Works in Biographical and Historical Context
The Frenchmen Travels to North America
Born in Caen, France in 1735, Crevecoeur received his education at the Jesuit college in that Norman city. His father was a respected member of the region’s minor nobility, and his mother was a banker’s daughter with a better education than most women had in her day. Crevecoeur left Normandy when he was nineteen, going first to England to live with distant relatives; then immigrating, at age twenty, to French North America. In Canada, his knowledge of mathematics and draftsmanship enabled him to make his living as a surveyor and cartographer for the colonial militia. He saw service in the wilderness campaigns of the war then being fought in North America between France and Great Britain, and in 1757, was present at the surrender of the fort on Lake George, where he witnessed the slaughter of its disarmed British garrison by Indian allies of the French.
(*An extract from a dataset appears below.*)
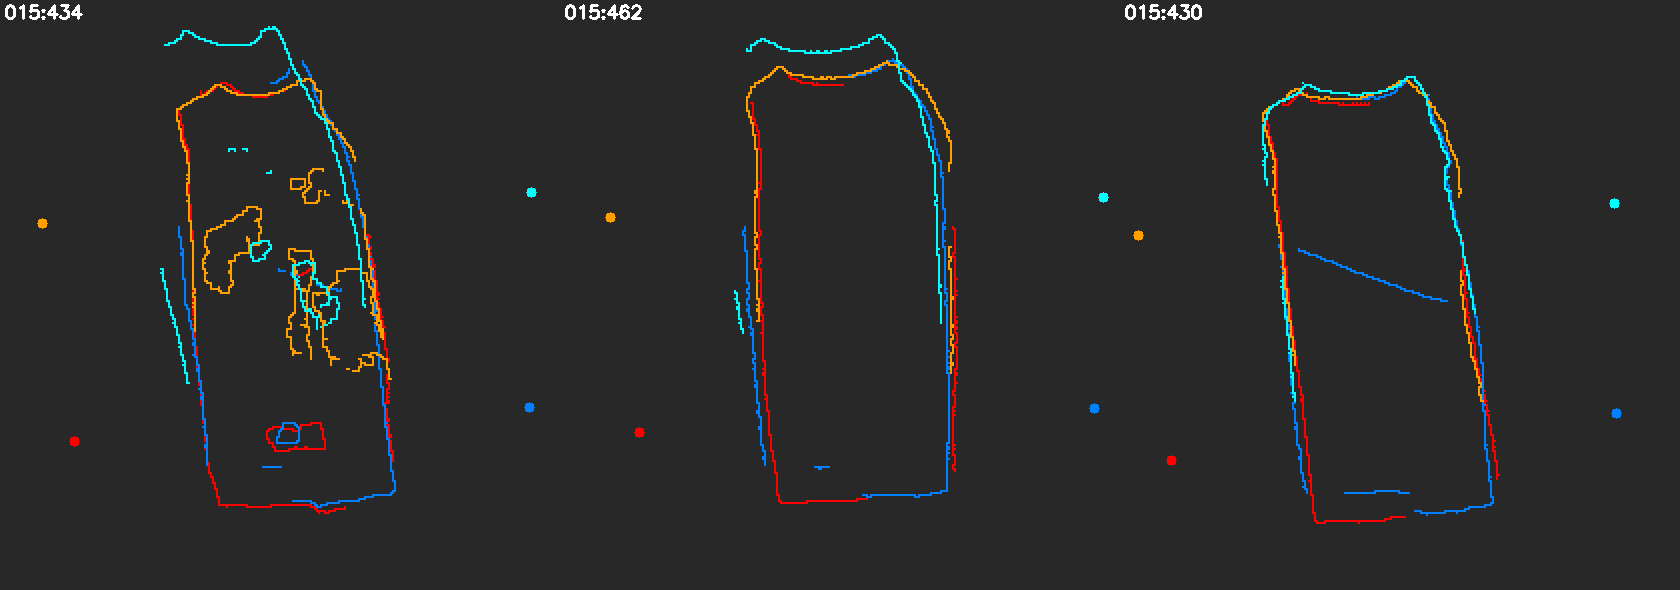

In 1758, through the influence of noblemen friendly to his father, he was commissioned a lieutenant in a regiment of the regular army of France. The following year, shortly after the battle at Quebec, an action in which he was wounded, he resigned his commission and left Canada to live in the British colonies.
Living in the British Colonies until the Revolution
During the next decade (between ages twenty five and thirty five), he appears to have traveled through New York, the Ohio region, and Vermont as a surveyor. In 1769, he married Mehitable Tippet, a New York lady from a well-to-do Westchester family, and bought land some thirty miles west of West Point, New York, in Orange County. The American Revolutionary War began six years later, a war fought to end Britain’s control over the North American colonies and to create an independent United States, lasting through 1783. At the outbreak of war, Crevecoeur was the father of a daughter and two sons, an established farmer, and the author of some unpublished manuscripts in English. His attempt to remain neutral during the war caused both the Americans and the British to suspect him of spying, and the British imprisoned him for three months.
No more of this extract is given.